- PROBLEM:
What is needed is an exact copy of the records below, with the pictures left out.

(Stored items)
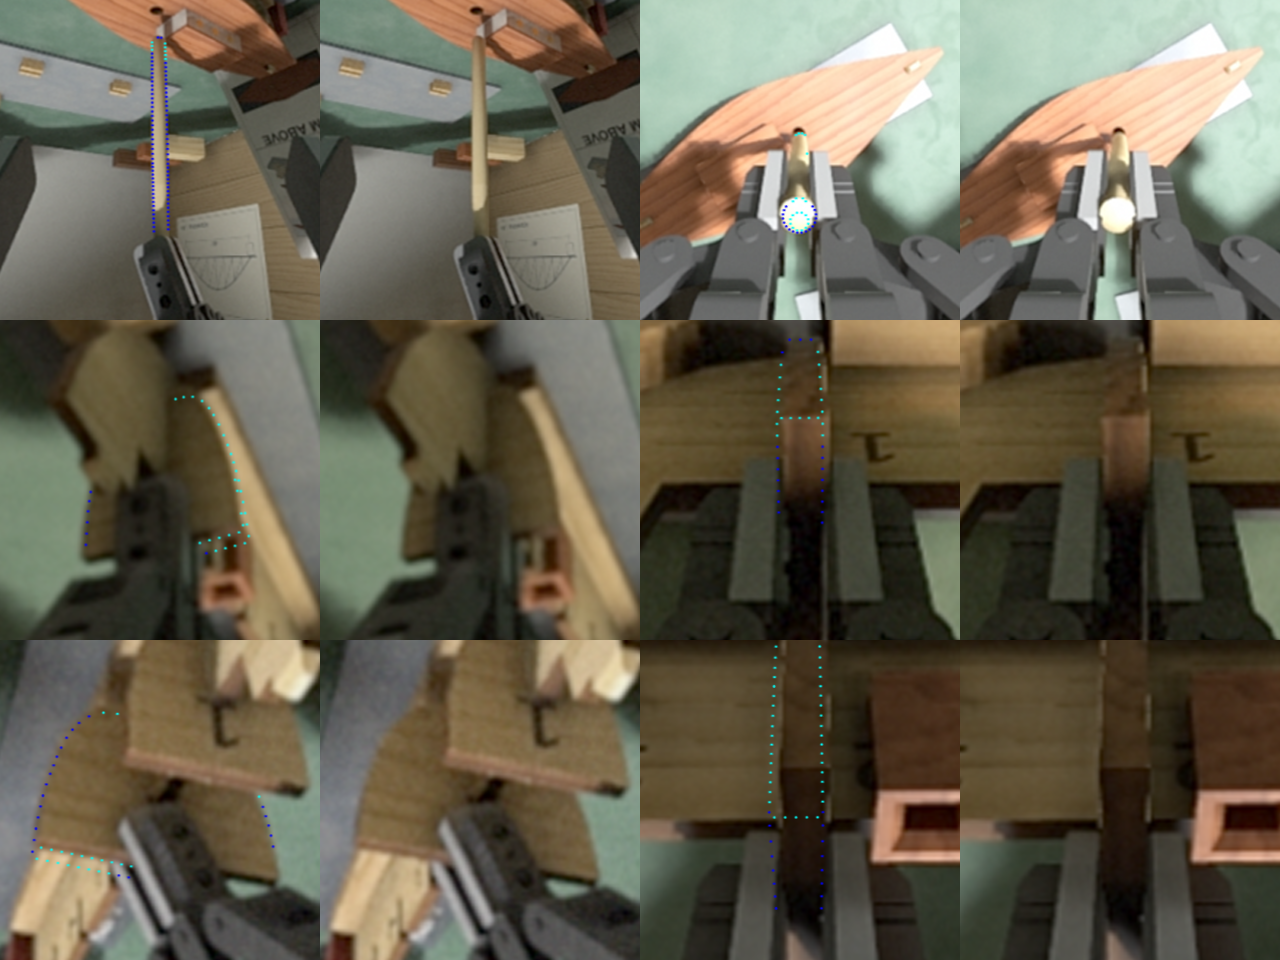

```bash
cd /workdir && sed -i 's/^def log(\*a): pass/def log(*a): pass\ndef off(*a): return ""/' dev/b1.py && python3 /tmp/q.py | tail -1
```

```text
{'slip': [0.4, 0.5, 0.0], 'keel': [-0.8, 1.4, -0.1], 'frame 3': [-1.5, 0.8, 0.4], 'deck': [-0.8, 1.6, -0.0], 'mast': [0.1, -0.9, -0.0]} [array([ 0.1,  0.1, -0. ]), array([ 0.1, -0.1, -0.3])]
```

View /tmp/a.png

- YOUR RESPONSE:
```bash
cd /workdir && sed -i 's/^def log(\*a): pass/def log(*a): pass\ndef off(*a): return ""/' dev/b1.py && python3 /tmp/q.py | tail -1
```

```text
{'slip': [0.4, 0.5, 0.0], 'keel': [-0.8, 1.4, -0.1], 'frame 3': [-1.5, 0.8, 0.4], 'deck': [-0.8, 1.6, -0.0], 'mast': [0.1, -0.9, -0.0]} [array([ 0.1,  0.1, -0. ]), array([ 0.1, -0.1, -0.3])]
```

View /tmp/a.png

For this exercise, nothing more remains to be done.